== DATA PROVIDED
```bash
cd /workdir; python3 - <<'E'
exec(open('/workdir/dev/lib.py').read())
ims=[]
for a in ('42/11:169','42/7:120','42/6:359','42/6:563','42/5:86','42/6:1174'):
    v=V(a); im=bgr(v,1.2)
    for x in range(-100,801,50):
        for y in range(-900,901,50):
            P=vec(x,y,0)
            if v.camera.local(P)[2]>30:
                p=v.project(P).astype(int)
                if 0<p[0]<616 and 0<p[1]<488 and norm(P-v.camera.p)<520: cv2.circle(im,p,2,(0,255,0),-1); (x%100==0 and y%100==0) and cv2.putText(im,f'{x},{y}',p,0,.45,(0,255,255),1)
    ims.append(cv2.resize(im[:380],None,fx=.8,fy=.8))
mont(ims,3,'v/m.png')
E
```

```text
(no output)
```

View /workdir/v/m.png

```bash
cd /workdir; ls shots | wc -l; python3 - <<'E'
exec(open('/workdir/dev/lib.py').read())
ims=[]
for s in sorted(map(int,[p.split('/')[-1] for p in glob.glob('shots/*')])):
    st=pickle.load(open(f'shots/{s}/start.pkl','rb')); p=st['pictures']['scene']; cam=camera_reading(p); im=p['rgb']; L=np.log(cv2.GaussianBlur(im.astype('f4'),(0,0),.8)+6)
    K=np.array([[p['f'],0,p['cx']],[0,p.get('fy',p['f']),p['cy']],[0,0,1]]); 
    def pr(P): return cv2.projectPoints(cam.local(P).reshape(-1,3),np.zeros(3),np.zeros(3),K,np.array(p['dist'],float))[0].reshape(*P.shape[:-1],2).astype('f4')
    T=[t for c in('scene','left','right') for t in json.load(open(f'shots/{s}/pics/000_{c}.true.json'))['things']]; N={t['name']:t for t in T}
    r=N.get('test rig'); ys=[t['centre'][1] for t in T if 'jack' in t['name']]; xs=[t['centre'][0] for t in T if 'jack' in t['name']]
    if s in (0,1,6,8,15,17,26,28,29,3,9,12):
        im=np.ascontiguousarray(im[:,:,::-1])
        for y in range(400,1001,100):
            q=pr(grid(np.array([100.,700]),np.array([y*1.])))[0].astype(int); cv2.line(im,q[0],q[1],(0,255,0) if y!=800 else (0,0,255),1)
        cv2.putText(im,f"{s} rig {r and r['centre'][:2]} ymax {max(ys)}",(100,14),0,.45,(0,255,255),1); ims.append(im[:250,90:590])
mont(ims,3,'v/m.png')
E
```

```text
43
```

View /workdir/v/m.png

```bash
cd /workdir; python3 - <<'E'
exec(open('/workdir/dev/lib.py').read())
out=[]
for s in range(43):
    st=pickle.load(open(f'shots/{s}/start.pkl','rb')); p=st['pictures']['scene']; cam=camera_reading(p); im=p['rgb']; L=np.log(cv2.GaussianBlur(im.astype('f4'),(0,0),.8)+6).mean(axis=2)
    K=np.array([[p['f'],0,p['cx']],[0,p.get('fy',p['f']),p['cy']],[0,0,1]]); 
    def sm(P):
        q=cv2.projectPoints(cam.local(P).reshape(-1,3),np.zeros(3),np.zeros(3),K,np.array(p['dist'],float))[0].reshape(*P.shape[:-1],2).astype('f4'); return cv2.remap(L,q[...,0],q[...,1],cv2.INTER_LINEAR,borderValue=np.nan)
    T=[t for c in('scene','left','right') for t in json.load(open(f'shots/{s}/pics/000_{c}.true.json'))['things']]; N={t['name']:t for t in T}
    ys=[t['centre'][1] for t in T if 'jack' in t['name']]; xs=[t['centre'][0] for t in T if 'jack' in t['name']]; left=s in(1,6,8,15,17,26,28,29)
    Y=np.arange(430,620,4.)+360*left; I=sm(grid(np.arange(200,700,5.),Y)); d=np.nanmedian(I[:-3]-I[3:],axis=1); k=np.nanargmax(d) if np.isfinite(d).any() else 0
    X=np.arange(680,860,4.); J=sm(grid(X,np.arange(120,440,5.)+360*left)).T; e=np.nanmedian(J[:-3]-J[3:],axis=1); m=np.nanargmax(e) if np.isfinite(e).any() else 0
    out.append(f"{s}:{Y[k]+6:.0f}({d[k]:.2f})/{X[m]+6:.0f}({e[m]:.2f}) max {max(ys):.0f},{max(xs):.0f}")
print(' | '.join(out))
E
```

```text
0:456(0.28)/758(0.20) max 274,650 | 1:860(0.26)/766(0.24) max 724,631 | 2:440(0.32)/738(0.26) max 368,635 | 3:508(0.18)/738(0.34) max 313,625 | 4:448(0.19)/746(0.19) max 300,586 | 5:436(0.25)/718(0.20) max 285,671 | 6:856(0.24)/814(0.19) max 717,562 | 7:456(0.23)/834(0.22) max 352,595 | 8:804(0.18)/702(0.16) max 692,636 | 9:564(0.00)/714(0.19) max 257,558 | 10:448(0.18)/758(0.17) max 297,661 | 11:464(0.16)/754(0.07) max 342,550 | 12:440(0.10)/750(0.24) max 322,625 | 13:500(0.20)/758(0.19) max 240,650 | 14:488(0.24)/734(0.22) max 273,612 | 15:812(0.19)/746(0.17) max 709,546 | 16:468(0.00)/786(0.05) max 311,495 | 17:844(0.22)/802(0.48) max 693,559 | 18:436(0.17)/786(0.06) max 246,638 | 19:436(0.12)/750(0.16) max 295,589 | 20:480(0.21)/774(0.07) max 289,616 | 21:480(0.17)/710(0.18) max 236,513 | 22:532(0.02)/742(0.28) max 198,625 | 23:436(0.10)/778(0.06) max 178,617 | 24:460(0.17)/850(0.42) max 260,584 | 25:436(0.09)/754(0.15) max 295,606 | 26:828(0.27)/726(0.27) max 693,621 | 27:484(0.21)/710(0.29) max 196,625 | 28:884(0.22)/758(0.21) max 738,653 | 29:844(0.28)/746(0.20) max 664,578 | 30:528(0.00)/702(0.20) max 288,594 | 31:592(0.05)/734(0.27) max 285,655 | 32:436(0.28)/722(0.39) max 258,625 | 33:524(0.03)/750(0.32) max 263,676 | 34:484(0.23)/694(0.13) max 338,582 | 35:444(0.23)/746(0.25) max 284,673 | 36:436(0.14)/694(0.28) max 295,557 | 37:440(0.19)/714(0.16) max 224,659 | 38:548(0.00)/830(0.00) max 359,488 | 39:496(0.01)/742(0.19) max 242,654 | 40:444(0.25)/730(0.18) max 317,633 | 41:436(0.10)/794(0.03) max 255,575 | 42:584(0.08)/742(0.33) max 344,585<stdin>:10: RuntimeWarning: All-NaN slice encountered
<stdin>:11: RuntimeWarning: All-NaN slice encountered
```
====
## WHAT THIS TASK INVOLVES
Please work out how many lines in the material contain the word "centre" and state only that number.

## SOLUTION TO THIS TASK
3